Department of Neurosurgery, Affiliated Hospital of Nantong University, Nantong University, Nantong, 226001, Jiangsu, China.
J Mol Neurosci. 2012 Jan;46(1):184-91. doi: 10.1007/s12031-011-9572-9. Epub 2011 Jul 5.
Pirh2, a p53-induced ubiquitin-protein ligase, has been reported to promote ubiquitin-dependent degradation of p27(kip1), which plays an essential role in mammalian cell cycle regulation and neurogenesis in the developing central nervous system (CNS). However, their distributions and functions in the nervous system lesion and repair remain unclear.
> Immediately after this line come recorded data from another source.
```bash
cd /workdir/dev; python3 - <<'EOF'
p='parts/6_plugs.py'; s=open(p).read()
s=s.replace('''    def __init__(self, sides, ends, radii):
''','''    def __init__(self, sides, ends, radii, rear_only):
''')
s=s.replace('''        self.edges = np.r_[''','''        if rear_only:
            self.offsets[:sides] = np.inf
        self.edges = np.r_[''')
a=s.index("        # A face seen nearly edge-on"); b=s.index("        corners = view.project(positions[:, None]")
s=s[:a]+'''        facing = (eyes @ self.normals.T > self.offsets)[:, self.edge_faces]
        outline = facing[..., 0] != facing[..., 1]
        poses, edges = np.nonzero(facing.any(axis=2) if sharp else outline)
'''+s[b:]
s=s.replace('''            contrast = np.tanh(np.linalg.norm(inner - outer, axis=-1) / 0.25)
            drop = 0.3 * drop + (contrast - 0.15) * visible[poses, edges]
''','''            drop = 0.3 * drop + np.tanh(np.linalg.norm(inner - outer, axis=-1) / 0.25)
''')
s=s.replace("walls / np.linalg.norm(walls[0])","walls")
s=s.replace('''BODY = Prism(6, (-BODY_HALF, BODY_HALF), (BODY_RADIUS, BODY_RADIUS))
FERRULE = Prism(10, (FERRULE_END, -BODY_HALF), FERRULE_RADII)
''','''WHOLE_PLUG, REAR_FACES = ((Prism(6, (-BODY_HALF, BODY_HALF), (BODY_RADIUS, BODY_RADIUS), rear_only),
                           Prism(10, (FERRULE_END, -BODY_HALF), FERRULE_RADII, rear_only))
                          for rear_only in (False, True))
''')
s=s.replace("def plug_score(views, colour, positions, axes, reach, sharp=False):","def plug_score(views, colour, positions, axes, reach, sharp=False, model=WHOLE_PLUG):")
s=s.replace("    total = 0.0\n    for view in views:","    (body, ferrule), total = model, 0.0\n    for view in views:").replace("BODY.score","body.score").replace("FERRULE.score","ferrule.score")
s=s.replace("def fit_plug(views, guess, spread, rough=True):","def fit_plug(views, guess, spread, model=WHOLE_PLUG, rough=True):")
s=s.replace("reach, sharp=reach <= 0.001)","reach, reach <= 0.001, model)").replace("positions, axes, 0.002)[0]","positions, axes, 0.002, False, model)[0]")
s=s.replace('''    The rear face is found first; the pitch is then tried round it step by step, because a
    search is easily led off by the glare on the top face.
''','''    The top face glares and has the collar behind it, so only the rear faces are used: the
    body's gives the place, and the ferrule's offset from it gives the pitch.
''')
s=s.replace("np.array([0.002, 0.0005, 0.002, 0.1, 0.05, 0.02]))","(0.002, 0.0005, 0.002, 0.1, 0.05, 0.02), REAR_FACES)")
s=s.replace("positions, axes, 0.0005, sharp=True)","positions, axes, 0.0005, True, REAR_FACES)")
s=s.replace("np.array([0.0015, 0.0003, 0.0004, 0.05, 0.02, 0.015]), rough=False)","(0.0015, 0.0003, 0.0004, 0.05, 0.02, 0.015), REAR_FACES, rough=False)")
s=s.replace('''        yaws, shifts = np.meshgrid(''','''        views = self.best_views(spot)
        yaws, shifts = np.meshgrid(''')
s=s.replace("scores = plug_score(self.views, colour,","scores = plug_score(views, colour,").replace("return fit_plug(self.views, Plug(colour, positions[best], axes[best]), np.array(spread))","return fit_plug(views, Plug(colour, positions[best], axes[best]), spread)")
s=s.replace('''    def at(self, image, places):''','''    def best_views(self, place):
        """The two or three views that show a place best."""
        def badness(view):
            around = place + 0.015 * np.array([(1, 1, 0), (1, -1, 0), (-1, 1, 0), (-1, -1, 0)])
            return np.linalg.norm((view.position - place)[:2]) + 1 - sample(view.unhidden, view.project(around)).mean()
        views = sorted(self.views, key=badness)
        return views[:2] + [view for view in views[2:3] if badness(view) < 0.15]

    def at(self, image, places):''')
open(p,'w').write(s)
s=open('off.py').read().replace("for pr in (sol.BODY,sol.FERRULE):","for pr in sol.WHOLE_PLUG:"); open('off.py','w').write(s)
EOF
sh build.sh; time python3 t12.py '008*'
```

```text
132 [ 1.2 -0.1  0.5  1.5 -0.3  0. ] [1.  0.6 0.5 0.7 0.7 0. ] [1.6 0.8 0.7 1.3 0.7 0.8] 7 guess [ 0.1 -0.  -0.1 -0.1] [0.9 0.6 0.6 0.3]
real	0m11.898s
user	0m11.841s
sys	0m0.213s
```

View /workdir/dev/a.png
In this study, we observed that the up-regulated expression of Pirh2 was concomitant with decreased p27(kip1) level after traumatic brain injury by Western blot and immunohistochemistry. Immunofluorescence double-labeling revealed that Pirh2 was mainly co-expressed with GFAP and CD11b. Meanwhile, we also examined the expression profiles of proliferating cell nuclear antigen (PCNA) whose changes were correlated with the expression of Pirh2. In addition, Pirh2 colocalized with p27(kip1) and PCNA. Immunoprecipitation further showed that they interacted with each other in the pathophysiology process. In summary, our data indicated Pirh2 might be a negative regulator of p27(kip1) and associated with glial proliferation.
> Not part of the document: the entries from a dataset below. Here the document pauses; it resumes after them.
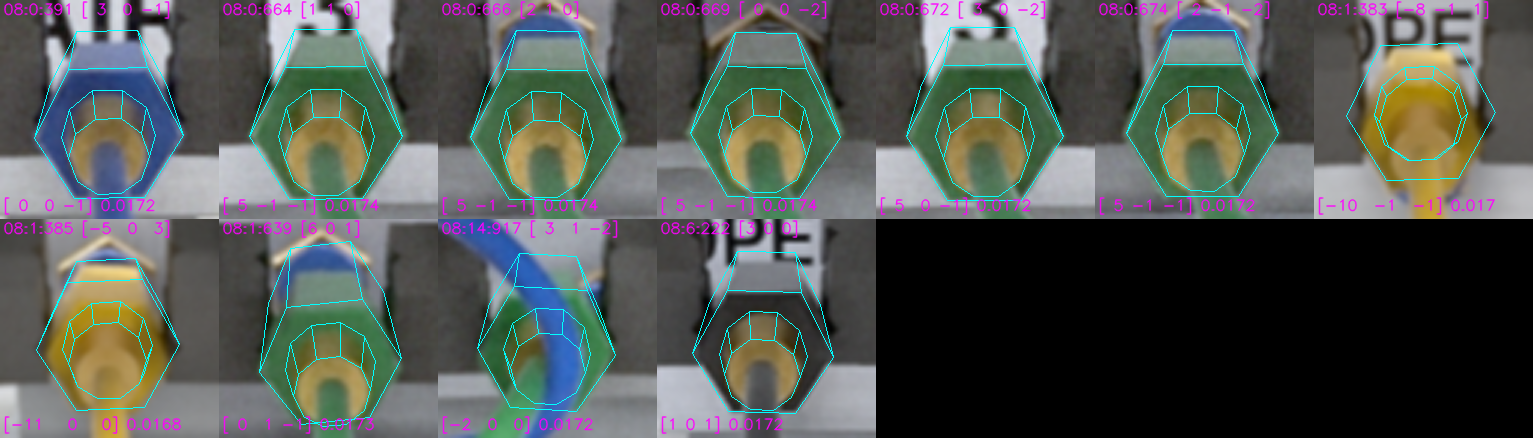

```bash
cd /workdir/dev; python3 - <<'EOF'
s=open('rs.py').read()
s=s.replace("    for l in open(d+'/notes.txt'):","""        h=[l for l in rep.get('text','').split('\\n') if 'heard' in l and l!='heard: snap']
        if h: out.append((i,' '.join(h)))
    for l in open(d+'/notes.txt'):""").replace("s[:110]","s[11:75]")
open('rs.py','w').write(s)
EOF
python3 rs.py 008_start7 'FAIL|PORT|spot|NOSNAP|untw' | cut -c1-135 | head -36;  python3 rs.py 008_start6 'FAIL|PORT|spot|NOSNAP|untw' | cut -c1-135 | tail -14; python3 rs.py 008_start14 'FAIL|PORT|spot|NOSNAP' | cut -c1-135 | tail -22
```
Pirh2 是一种 p53 诱导的泛素蛋白连接酶,已被报道可促进 p27(kip1)的泛素依赖性降解,p27(kip1) 在哺乳动物细胞周期调控和发育中中枢神经系统 (CNS) 的神经发生中发挥着重要作用。然而,它们在神经系统损伤和修复中的分布和功能仍不清楚。在这项研究中,我们通过 Western blot 和免疫组织化学观察到创伤性脑损伤后 Pirh2 的表达上调伴随着 p27(kip1)水平的降低。免疫荧光双重标记显示 Pirh2 主要与 GFAP 和 CD11b 共表达。同时,我们还检查了增殖细胞核抗原 (PCNA) 的表达谱,其变化与 Pirh2 的表达相关。此外,Pirh2 与 p27(kip1)和 PCNA 共定位。免疫沉淀进一步表明它们在病理生理学过程中相互作用。总之,我们的数据表明 Pirh2 可能是 p27(kip1)的负调节剂,并与神经胶质细胞增殖有关。